The fact that today these young people are YouTube stars / Instagram celebrities / Facebook idols, is part of the problem. There was a time when only a few people were considered famous and by that effect experts in their field. But nowadays, garnering followers pretty much guarantees instant success and status.
It seems like we must pity these youngsters and help them. The help part seems fine but making excuses for their behaviour isn’t good enough an action. Clearly, they have not been pushed into these scenarios and have in fact made the choice to buy items and create a life around material possessions or what the world / their society deems worth appreciating.
What do these young ‘urban poor‘ truly knowing about being poor? Poor isn’t the 20 something who spends 10K on a dress for one occasion and a picture and then whines about not being able to afford basic necessities or running out of cash as soon as the salary is credited.
Urban poor is the one like my driver, who makes an attempt to earn an honest living and puts his three children through school. He ensures that they learn English and helps his kids learn how to use the computer (donated by someone). Urban poor is the neighbourhood parlour girl, who always looks neatly groomed, beaming smile in tow although she lives in deplorable conditions and is trying to make a living for herself and her family.

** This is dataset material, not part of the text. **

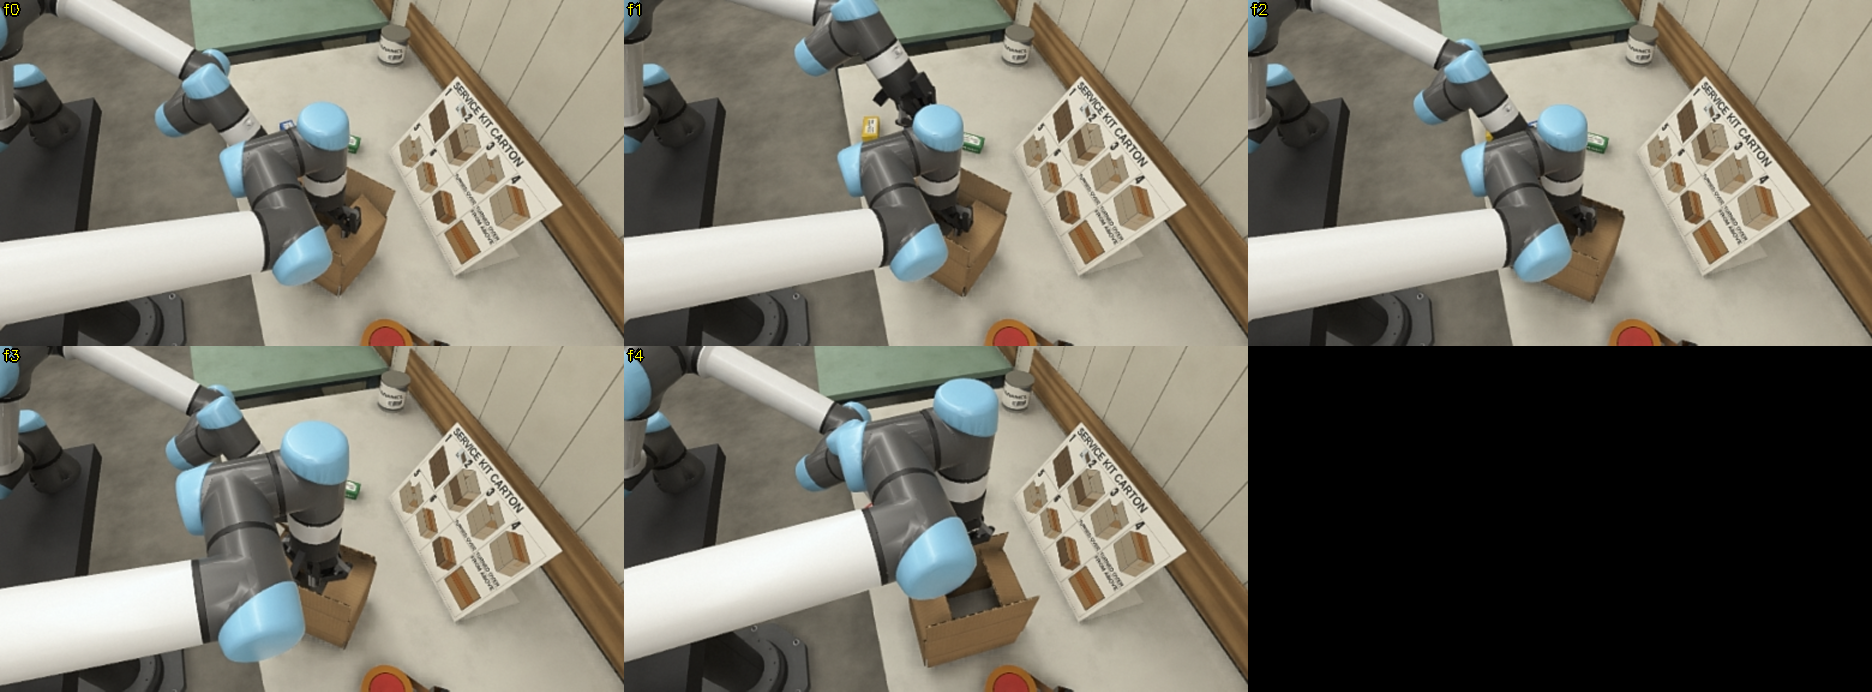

If you know someone who is living such a life, a cousin / sibling / friend, it is imperative to help them understand that the life they are building is a consequence of their own choices. Building a world purely around possessions and superficial items while ignoring what is needed for their physical and mental health is going to lead to a temporary state of positivity. But, let us not indulge them in this cycle and allow them to act like children acting out on their ‘wants’ and ignoring their ‘needs’.